Dans un communiqué, l'armée israélienne a affirmé avoir "frappé un complexe d'entrainement" de la force d'élite du Hezbollah, al-Radwan, où des membres de la formation chiite apprenaient "l'utilisation de différents types d'armes", devant servir dans "des attentats terroristes".

L'armée israélienne a également "frappé des infrastructures militaires supplémentaires du Hezbollah dans plusieurs régions du sud du Liban", a-t-elle ajouté.

L'aviation israélienne avait déjà visé certains des mêmes sites en début de semaine.

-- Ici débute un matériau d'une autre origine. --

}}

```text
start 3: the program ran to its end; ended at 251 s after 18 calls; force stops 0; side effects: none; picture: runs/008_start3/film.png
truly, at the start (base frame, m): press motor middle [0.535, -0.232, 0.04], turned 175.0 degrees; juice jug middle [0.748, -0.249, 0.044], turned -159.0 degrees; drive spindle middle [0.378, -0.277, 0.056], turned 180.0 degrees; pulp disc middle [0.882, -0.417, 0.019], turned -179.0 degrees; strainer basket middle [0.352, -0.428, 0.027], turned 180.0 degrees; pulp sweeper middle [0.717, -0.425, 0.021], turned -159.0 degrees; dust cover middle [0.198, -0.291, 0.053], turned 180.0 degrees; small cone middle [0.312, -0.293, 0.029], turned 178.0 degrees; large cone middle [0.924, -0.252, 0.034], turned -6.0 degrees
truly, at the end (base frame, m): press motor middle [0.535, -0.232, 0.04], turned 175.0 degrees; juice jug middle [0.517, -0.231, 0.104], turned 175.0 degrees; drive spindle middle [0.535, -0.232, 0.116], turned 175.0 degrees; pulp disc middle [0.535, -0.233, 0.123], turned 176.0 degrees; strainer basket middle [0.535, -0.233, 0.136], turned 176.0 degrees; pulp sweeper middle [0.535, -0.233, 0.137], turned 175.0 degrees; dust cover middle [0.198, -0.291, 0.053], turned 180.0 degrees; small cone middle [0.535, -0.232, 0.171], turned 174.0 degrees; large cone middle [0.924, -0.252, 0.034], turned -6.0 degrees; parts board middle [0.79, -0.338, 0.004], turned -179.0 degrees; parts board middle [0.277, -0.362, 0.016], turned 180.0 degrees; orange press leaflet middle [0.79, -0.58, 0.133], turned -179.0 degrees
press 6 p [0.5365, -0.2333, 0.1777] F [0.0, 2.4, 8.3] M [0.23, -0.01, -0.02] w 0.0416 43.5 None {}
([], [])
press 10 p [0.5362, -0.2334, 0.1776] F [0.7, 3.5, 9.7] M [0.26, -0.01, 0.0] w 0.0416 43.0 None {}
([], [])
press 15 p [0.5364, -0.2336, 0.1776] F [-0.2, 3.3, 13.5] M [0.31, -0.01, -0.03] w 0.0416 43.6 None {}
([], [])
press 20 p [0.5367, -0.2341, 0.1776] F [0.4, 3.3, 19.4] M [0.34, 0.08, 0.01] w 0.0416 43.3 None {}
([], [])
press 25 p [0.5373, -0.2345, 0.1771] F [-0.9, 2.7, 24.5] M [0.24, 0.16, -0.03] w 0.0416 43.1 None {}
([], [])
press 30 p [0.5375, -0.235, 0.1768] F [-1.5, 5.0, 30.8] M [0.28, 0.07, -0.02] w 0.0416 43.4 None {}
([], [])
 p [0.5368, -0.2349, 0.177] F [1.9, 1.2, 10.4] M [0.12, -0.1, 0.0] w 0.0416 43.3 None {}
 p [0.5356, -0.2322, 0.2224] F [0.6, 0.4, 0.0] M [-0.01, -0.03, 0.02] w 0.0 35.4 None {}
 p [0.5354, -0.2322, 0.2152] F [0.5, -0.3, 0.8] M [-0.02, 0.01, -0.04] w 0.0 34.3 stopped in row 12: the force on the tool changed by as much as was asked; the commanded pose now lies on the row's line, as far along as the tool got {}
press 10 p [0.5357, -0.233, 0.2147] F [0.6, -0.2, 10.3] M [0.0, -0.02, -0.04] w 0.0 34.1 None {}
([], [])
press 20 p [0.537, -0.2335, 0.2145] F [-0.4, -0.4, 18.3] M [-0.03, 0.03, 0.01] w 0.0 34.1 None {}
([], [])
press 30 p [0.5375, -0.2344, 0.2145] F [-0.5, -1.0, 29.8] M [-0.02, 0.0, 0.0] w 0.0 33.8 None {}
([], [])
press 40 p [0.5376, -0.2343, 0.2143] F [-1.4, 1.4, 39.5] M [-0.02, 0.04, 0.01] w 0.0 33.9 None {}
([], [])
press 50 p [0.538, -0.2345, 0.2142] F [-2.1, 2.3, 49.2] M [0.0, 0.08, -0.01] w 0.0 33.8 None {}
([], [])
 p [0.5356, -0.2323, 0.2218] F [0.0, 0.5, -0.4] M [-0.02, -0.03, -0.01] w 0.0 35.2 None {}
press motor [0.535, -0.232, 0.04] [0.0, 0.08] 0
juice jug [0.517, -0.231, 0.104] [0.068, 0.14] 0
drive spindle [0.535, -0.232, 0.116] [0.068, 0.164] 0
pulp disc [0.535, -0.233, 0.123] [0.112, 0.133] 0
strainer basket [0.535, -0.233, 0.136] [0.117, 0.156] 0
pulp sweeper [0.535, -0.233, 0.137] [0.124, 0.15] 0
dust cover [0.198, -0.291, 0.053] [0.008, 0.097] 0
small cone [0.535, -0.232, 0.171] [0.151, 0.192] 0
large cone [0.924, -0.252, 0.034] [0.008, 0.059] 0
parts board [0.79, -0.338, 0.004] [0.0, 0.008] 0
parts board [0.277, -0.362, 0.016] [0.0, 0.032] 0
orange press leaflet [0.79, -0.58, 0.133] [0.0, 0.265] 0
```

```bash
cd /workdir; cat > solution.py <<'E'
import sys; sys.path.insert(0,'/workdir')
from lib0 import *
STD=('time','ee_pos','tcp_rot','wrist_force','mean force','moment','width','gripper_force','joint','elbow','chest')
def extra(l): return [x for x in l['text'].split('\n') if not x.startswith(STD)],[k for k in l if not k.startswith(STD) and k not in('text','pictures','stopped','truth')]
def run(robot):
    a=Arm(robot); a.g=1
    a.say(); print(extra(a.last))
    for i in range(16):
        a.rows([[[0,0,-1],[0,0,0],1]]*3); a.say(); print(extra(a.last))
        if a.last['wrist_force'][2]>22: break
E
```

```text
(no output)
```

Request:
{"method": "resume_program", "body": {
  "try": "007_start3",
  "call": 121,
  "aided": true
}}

Ces frappes interviennent alors que l'armée libanaise doit achever le démantèlement le 31 décembre des infrastructures militaires du Hezbollah entre la frontière israélienne et le fleuve Litani, situé à une trentaine de km plus au nord, conformément à l'accord de cessez-le-feu.

Les zones visées vendredi se trouvent pour la plupart au nord du fleuve.

Le Hezbollah a été très affaibli par la guerre, avec notamment l'assassinat de son chef historique, Hassan Nasrallah, par une frappe israélienne en septembre 2024 à Beyrouth.

Depuis, les Etats-Unis ont accru la pression sur les autorités libanaises pour désarmer le groupe.